白鹿突然停止掙動,迷茫的望過來,仿佛根本聽不懂他在說什麽。

然而到了這一步,傅銘朗必須要讓他聽懂。

他握住白鹿的兩只手,認真地看著他,“你聽到我的話了嗎?祝寧,他是你幻想出來的一個保護者,他並不是一個有血有肉的真實的人。”

白鹿怔然許久,才不明所以的出聲:“……你在說什麽啊?阿寧他……怎麽會是我幻想出來的呢?”

“我說的是真的。你仔細想想,除了你自己,祝寧還和誰有過實質性的接觸?你的手機裏有你們的合照嗎?你存有他的號碼嗎——或者說祝寧他有手機嗎?他有親人朋友嗎?……一個活生生的人,怎麽會像祝寧那樣過著與社會完全隔絕的生活?”

白鹿在他的話語中漸漸有些慌了,傅銘朗能感覺到掌心裏的那雙手再次顫抖起來。

白鹿慌措的搖頭:“不會的……阿寧他、阿寧他……你見過他的!”他如同溺水的人抓住浮木般向傅銘朗求助,“你見過他,你和他獨處過,你知道他是真實的……”

傅銘朗無情的打斷他:“我從沒有真正看見過那個叫做‘祝寧’的青年。”

白鹿就像被扼住了頸喉,突然發不出任何聲音。

傅銘朗明白此刻的白鹿在經受怎樣的摧殘,而這份毀滅性的痛苦正是來自於自己,不止如此,他還要將之進行到底。

他的心也疼得厲害,但除此之外他沒有別的辦法了。

任白鹿繼續對一個虛幻的人格執著下去,不久的將來白鹿會像失去養分的花一樣枯萎。他不能看著他走向絕境,所以他只能選擇徹底拔掉白鹿心頭的毒瘤,既然已經開始了,就不能停止。

“我所看見的‘祝寧’,一直都是你——白鹿。”

白鹿的身體在一點點變得冰涼,傅銘朗不禁握緊了他,試圖將自己的體溫傳遞給他。

他就像面對一顆一碰即碎的水晶球,小心翼翼,輕言細語:“你還記得我們再次見面那場演講上,我提到過一只小貓的例子嗎?那只小貓很小的時候就跟母貓分開了,到了新的環境它時常受到人類與其他動物的欺負,某一天開始,小貓在感受到危險時表現出了強烈的攻擊性,它就像護著孩子的母貓一樣保護自己,當危險解除後漸漸地它又回到了小貓的狀態,但與從前不同的是,它時常會做出些依賴、撒嬌、尋求庇護的互動,就好像它的身邊有一只保護它的母貓存在……”

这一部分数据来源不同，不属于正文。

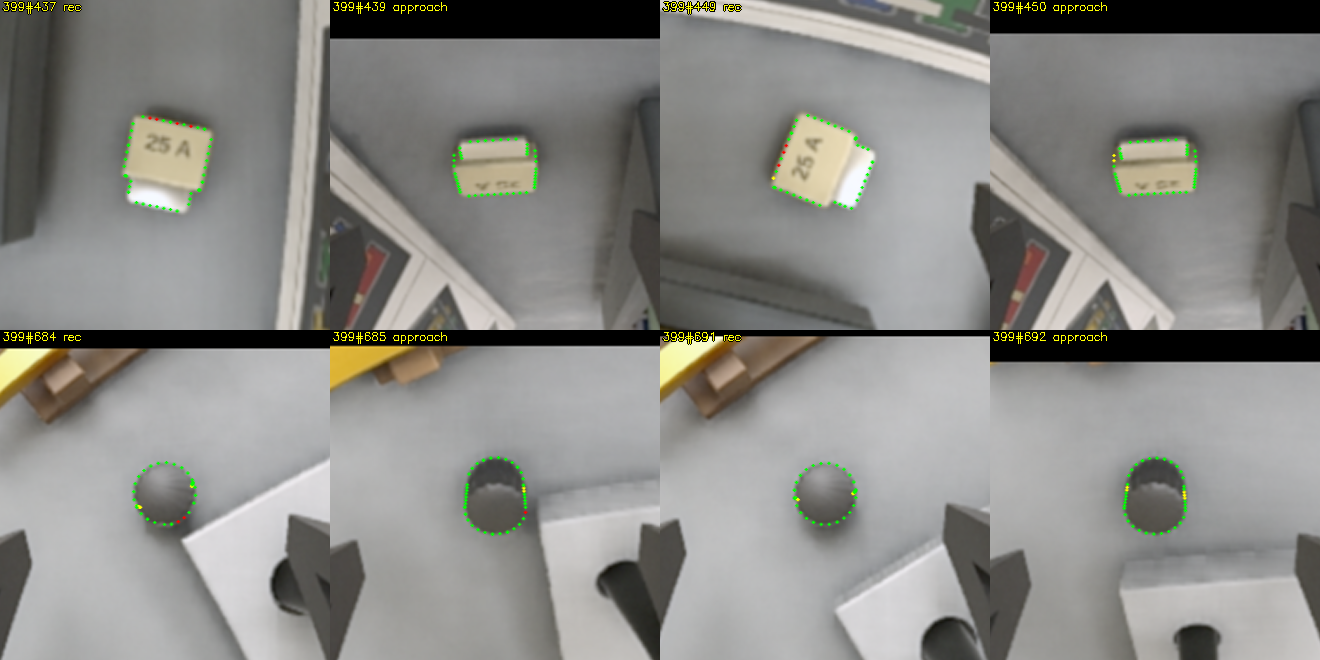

“我們沒有辦法與一只貓溝通,從它的行為反應上我們分析得出,這只小貓它幻想出了一只母貓作為自己的保護者,當危險來臨時這只母貓就會與它融合,它自己就會變成母貓,以保護者的姿態履行保護小貓的義務。”

傅銘朗一直細心地觀察著白鹿的神色,但除了那雙原本清澈透亮的眼睛越來越暗沈死寂,他再也看不出半分其他變化。

傅銘朗的心揪緊了,殘忍的說出最後一句話:“白鹿,你就是那只小貓,而祝寧,就是你幻想出來的母貓。”